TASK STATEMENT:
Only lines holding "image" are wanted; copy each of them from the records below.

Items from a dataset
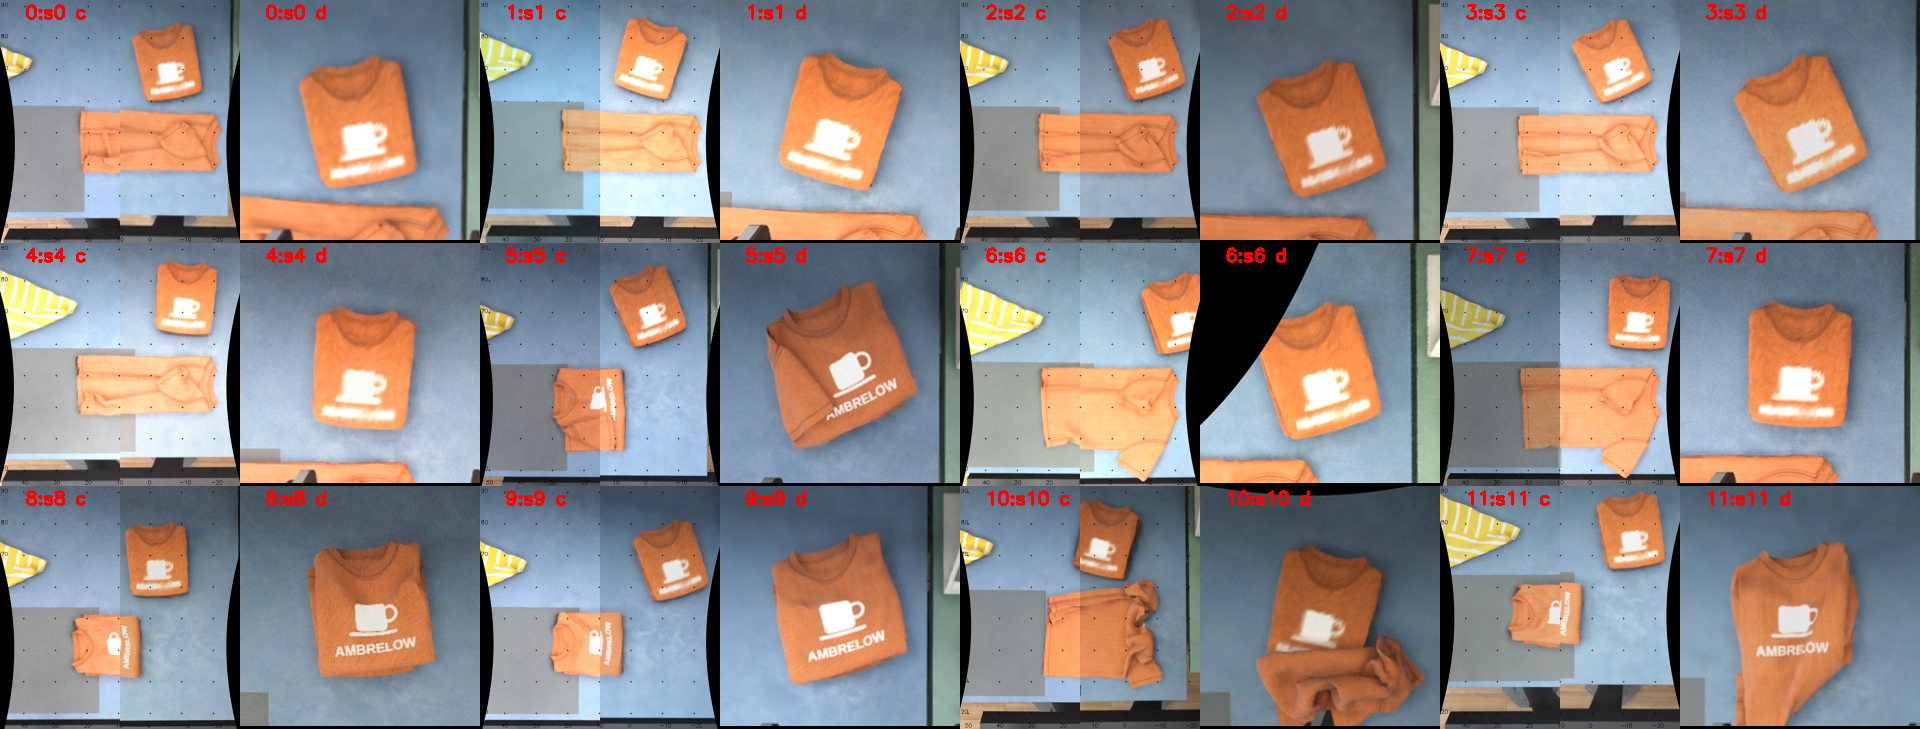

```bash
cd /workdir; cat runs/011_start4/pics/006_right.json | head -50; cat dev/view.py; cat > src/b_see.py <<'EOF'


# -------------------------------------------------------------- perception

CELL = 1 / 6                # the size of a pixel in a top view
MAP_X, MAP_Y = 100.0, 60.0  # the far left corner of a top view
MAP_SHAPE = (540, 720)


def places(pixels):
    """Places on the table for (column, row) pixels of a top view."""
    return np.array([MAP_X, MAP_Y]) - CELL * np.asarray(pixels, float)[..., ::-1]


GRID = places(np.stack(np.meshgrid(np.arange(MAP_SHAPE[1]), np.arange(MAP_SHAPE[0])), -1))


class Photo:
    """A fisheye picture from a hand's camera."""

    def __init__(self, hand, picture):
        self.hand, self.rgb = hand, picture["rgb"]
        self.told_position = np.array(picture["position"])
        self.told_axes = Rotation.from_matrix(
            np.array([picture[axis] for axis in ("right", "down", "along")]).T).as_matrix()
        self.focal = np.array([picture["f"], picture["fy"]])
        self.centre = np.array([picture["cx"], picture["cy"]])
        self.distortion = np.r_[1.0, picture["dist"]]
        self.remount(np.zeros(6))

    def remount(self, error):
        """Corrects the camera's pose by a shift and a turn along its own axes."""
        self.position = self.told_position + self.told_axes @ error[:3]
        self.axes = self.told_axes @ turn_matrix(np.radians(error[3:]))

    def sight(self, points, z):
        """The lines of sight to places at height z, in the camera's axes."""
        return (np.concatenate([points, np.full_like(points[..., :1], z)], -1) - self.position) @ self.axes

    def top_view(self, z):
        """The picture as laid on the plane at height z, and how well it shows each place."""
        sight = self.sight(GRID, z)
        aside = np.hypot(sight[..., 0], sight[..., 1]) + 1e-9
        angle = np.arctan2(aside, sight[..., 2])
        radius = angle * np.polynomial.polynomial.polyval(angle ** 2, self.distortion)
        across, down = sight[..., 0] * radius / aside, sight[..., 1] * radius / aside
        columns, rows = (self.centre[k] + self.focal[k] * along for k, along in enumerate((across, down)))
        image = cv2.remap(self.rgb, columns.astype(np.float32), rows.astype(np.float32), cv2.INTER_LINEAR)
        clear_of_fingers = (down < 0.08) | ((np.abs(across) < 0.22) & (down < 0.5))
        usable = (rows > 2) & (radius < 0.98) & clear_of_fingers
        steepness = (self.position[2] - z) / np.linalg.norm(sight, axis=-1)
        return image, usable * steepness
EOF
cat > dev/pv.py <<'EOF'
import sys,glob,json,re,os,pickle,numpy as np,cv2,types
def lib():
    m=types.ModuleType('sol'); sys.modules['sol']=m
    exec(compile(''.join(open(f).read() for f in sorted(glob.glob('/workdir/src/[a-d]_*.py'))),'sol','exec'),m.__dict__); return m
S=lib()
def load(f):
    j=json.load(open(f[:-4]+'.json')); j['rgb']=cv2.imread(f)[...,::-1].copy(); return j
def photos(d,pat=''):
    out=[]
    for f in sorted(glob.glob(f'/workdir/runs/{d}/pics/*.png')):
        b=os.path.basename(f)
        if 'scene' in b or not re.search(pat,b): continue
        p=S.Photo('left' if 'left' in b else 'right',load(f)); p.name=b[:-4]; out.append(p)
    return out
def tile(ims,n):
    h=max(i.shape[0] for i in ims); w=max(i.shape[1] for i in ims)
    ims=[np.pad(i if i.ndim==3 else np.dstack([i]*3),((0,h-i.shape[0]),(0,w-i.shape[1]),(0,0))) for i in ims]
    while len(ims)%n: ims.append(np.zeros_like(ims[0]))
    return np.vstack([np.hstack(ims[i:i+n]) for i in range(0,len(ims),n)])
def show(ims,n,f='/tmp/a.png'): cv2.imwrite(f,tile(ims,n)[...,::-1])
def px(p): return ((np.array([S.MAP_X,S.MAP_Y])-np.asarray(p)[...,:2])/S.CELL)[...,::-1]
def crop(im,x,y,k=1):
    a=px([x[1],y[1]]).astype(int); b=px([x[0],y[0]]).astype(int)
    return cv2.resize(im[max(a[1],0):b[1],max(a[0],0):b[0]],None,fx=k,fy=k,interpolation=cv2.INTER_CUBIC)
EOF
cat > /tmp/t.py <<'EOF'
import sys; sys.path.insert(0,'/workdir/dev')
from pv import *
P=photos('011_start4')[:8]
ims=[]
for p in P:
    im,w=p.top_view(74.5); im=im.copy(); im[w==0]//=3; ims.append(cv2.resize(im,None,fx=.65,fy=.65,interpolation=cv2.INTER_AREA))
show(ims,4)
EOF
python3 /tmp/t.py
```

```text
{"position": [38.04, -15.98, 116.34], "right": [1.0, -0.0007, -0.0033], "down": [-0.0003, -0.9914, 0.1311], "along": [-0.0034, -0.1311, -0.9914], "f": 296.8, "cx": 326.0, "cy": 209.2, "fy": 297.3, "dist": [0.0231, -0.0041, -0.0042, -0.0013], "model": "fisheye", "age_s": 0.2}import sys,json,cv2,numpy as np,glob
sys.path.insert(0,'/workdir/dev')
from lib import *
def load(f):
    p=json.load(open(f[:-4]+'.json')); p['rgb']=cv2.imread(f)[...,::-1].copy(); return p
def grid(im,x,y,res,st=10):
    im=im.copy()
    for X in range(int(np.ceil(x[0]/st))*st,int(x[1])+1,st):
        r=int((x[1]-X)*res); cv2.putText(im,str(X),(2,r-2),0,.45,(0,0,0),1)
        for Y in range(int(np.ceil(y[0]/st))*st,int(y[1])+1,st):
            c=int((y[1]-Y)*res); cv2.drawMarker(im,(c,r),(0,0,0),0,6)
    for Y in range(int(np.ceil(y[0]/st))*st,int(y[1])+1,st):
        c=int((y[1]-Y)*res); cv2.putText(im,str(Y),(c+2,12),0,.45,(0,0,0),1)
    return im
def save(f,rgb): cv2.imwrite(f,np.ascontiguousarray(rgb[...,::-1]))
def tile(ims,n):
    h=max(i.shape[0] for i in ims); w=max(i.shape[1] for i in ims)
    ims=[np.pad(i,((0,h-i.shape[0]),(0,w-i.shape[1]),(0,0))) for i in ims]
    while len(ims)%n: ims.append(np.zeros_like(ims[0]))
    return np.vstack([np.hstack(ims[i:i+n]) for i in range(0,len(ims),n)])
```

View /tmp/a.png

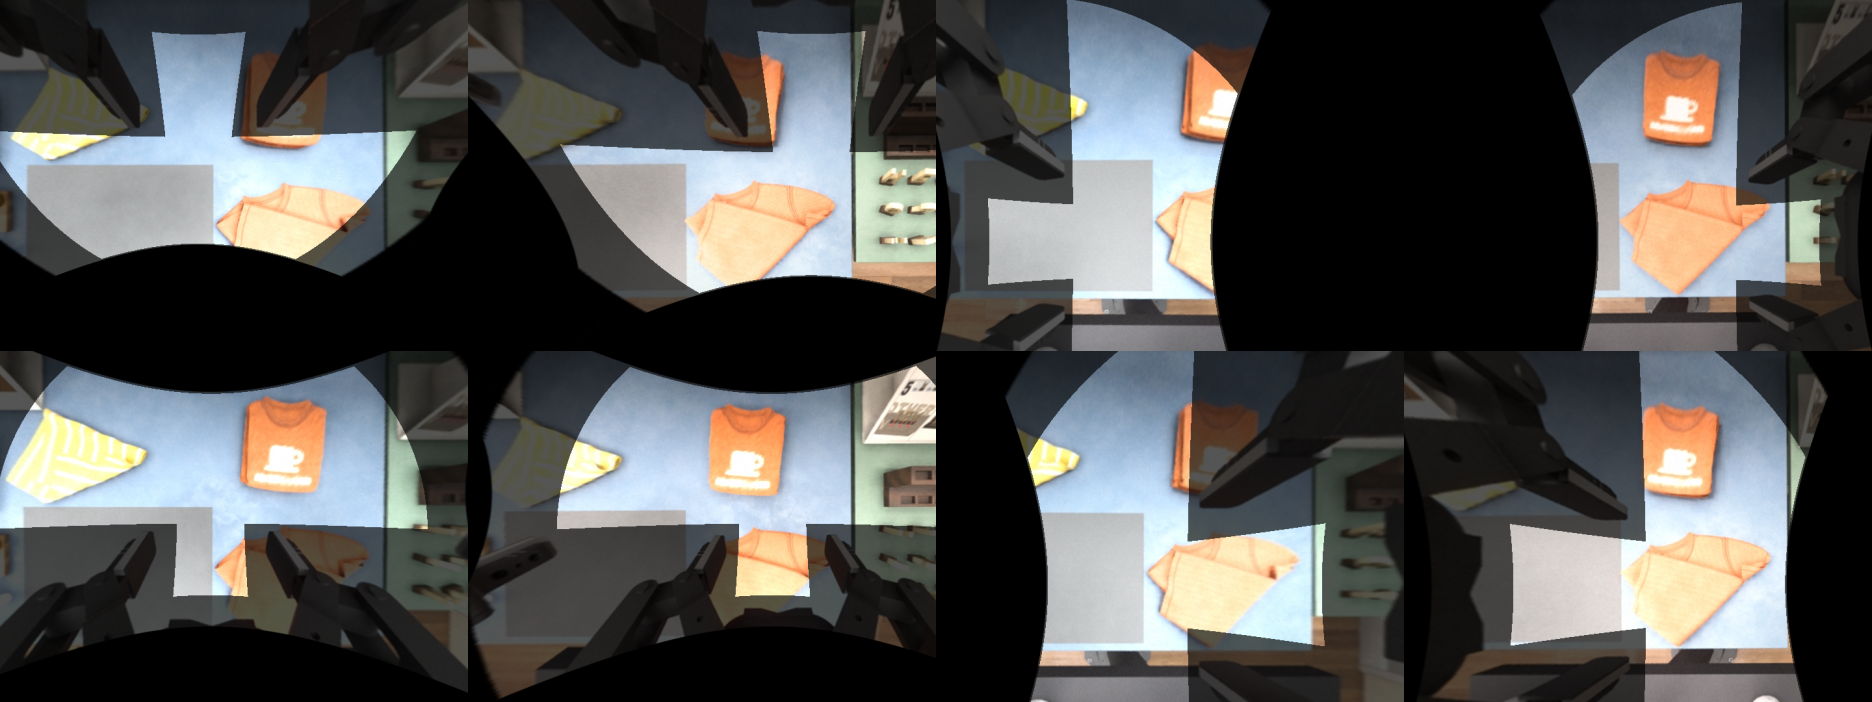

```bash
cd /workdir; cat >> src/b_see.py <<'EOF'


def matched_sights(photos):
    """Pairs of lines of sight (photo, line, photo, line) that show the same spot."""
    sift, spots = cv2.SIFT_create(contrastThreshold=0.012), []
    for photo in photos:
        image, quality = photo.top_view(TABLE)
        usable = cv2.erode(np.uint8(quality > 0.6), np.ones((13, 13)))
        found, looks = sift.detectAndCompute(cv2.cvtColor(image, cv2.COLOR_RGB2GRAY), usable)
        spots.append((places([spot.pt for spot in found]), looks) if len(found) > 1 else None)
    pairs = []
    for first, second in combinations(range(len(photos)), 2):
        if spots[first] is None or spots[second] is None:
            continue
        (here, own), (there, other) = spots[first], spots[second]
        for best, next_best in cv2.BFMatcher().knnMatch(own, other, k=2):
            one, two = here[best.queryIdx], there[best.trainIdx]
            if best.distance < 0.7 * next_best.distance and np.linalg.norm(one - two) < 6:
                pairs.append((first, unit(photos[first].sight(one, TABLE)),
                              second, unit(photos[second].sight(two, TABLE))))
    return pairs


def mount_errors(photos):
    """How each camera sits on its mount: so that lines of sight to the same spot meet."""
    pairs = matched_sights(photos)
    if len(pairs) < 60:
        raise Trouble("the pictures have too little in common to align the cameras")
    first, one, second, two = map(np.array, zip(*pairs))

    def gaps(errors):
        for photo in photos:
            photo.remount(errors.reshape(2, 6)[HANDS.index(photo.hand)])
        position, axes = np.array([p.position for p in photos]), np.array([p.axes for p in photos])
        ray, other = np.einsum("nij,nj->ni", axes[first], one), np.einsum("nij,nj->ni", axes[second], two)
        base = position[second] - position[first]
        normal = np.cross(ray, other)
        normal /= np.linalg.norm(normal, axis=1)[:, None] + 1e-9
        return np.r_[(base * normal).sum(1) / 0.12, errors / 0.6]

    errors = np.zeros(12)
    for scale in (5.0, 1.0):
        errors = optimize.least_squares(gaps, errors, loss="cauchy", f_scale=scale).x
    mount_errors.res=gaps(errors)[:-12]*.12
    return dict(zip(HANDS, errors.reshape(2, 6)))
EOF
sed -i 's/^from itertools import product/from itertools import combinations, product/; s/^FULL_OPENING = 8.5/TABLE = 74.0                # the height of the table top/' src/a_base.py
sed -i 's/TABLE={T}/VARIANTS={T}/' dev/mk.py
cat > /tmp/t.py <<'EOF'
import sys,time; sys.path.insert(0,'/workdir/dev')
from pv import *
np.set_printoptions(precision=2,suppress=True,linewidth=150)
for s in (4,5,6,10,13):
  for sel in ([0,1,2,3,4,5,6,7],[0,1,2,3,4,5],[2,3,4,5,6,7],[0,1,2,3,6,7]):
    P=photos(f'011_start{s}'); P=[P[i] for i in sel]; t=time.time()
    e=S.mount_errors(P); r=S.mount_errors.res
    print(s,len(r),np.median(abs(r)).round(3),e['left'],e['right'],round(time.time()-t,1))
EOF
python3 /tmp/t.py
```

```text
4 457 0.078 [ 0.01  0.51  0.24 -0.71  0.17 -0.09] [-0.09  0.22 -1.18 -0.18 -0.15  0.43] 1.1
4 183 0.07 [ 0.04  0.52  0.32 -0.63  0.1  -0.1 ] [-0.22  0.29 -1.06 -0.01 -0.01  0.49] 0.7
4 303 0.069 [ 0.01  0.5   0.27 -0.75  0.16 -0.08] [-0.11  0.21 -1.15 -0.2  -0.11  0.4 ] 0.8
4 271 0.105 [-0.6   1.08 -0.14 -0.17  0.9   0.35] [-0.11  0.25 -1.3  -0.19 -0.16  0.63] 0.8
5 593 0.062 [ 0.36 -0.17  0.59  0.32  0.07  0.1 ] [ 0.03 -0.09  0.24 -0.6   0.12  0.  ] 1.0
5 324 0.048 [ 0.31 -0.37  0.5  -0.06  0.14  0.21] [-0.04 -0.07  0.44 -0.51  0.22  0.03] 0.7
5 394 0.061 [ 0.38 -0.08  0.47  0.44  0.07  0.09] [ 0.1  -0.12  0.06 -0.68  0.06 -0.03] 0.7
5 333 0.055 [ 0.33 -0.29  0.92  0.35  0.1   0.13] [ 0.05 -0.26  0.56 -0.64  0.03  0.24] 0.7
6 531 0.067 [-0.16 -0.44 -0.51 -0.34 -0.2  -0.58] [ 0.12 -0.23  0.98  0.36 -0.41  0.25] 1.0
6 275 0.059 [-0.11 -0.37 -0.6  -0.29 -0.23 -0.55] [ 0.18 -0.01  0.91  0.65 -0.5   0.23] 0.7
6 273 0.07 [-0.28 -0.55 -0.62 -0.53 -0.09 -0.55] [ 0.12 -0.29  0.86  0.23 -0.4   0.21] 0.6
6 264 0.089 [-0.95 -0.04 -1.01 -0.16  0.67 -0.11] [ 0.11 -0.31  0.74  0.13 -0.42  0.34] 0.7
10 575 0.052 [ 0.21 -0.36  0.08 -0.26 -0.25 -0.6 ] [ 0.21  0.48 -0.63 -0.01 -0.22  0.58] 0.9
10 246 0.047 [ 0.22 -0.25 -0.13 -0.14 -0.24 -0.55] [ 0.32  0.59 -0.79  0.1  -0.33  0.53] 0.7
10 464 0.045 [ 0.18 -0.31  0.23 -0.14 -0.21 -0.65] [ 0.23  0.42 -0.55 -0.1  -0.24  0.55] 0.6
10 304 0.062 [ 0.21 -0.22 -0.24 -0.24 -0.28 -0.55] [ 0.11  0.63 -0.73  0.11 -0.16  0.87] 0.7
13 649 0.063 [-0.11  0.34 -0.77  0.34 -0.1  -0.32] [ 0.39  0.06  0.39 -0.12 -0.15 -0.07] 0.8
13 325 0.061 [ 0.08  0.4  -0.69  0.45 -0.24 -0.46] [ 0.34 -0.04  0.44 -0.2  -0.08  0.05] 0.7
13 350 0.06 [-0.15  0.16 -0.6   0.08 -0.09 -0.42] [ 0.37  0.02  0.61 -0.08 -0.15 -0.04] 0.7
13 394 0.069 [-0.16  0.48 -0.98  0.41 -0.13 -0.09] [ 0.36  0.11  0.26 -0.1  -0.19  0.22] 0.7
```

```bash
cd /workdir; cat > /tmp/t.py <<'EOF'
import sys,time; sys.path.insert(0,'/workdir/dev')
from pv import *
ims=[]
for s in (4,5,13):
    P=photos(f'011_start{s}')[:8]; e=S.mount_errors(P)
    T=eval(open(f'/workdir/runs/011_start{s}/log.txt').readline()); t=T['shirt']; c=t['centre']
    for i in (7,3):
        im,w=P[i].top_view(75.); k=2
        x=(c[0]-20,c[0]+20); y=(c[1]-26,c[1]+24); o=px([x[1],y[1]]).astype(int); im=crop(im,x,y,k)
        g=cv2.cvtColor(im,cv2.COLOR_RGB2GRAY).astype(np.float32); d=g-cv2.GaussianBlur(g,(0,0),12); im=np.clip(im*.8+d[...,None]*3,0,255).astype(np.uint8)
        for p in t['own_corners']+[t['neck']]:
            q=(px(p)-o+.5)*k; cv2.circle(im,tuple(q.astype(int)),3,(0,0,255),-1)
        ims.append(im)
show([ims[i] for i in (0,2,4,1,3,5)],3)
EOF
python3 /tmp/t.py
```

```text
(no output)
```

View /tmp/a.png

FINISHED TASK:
        image = cv2.remap(self.rgb, columns.astype(np.float32), rows.astype(np.float32), cv2.INTER_LINEAR)
        return image, usable * steepness
        image, quality = photo.top_view(TABLE)
        found, looks = sift.detectAndCompute(cv2.cvtColor(image, cv2.COLOR_RGB2GRAY), usable)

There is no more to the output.